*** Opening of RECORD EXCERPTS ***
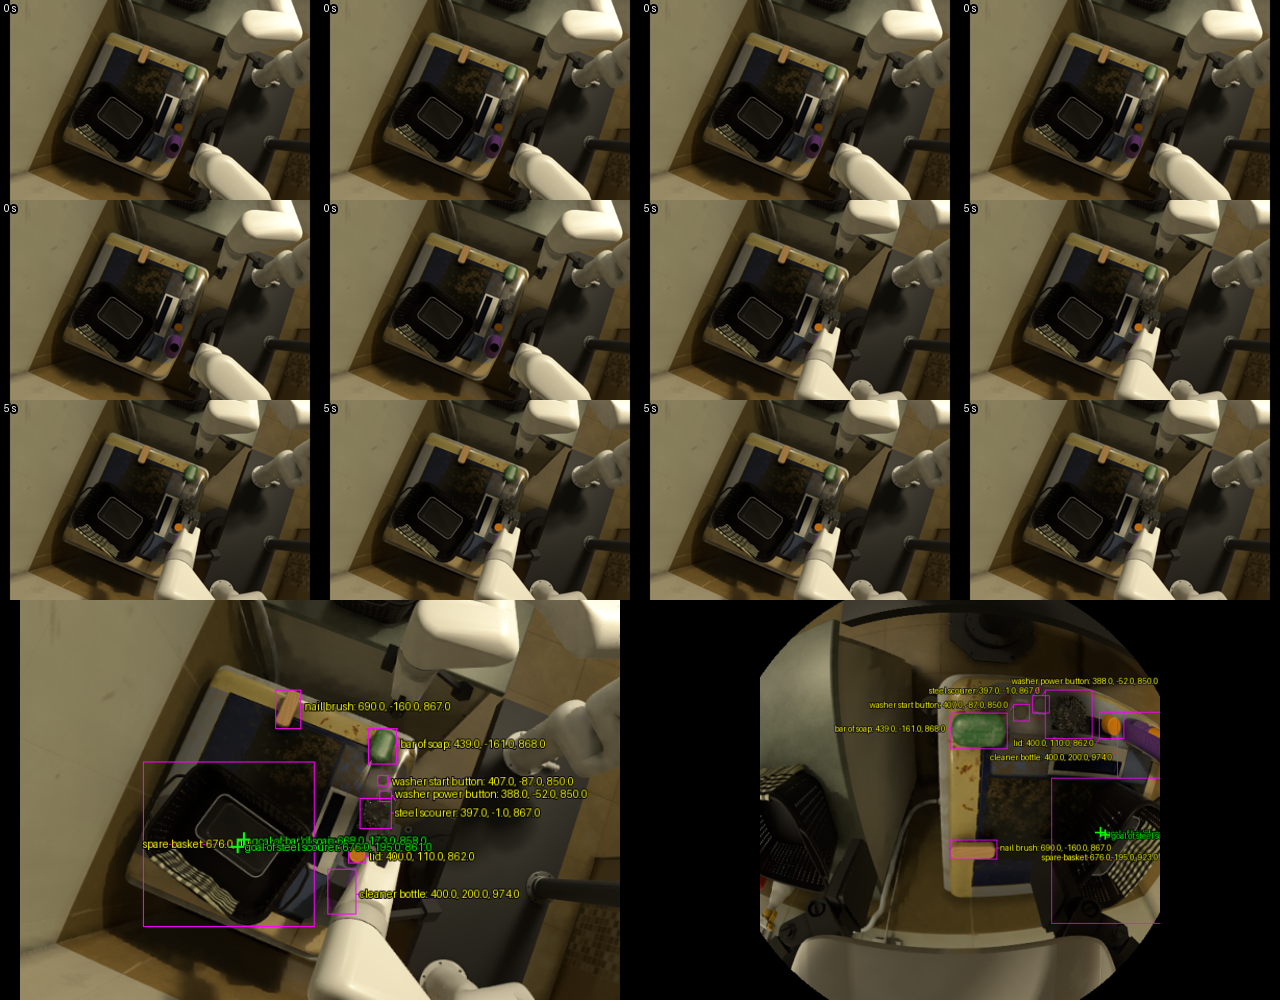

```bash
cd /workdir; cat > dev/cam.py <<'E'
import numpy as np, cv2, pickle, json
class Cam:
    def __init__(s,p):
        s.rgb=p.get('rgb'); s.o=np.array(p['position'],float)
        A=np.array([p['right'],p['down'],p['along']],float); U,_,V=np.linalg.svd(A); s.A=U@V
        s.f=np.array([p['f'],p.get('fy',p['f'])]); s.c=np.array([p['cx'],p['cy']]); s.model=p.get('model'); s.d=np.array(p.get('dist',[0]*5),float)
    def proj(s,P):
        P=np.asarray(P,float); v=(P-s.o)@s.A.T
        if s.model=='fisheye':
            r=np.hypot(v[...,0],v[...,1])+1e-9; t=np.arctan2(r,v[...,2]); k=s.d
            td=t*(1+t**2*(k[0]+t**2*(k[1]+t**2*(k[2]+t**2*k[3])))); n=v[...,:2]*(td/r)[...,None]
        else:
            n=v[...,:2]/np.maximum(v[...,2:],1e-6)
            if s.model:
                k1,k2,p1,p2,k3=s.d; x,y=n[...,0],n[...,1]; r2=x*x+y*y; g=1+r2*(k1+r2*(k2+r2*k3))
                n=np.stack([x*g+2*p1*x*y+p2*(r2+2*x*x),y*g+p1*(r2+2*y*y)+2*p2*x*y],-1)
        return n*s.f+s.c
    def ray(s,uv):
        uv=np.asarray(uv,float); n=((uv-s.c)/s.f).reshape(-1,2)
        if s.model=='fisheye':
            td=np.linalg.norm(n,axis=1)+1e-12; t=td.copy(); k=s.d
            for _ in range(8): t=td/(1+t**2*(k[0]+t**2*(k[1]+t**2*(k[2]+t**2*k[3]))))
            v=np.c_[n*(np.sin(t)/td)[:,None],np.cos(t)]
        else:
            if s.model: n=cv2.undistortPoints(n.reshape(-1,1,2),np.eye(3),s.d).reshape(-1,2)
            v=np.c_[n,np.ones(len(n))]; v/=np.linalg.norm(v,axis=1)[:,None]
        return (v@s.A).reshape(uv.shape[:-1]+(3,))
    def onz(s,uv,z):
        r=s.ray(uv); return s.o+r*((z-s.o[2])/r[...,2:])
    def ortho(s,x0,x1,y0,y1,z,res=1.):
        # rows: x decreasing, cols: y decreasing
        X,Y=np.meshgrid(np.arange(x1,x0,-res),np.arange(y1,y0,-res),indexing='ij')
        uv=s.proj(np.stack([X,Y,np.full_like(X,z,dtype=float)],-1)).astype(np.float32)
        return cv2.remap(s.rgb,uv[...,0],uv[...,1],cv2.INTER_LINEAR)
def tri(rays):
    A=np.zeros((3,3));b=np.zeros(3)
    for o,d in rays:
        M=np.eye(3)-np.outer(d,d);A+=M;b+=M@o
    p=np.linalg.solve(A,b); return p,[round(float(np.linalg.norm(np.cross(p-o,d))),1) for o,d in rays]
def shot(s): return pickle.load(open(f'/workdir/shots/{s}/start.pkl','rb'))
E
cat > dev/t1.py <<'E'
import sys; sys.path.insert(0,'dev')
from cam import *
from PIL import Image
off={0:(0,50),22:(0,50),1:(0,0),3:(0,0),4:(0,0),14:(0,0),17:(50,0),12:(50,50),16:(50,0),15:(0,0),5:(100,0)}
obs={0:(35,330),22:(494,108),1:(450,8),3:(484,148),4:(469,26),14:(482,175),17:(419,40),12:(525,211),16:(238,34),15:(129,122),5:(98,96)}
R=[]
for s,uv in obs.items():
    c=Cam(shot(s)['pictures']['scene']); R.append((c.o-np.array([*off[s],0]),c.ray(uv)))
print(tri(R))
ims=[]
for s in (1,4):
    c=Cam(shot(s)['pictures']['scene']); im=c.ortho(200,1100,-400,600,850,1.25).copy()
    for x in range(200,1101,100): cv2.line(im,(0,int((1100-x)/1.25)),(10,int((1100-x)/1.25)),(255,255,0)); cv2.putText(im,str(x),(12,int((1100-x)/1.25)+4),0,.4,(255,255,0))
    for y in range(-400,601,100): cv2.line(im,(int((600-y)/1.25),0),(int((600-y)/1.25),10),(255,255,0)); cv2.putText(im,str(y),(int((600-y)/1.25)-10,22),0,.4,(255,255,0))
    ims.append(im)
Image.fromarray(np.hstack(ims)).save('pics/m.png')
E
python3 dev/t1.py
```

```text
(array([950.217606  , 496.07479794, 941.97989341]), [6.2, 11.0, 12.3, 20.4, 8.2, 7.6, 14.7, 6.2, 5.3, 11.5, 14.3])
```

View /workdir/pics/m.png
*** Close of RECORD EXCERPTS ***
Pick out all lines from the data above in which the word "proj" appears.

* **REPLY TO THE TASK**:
    def proj(s,P):
        uv=s.proj(np.stack([X,Y,np.full_like(X,z,dtype=float)],-1)).astype(np.float32)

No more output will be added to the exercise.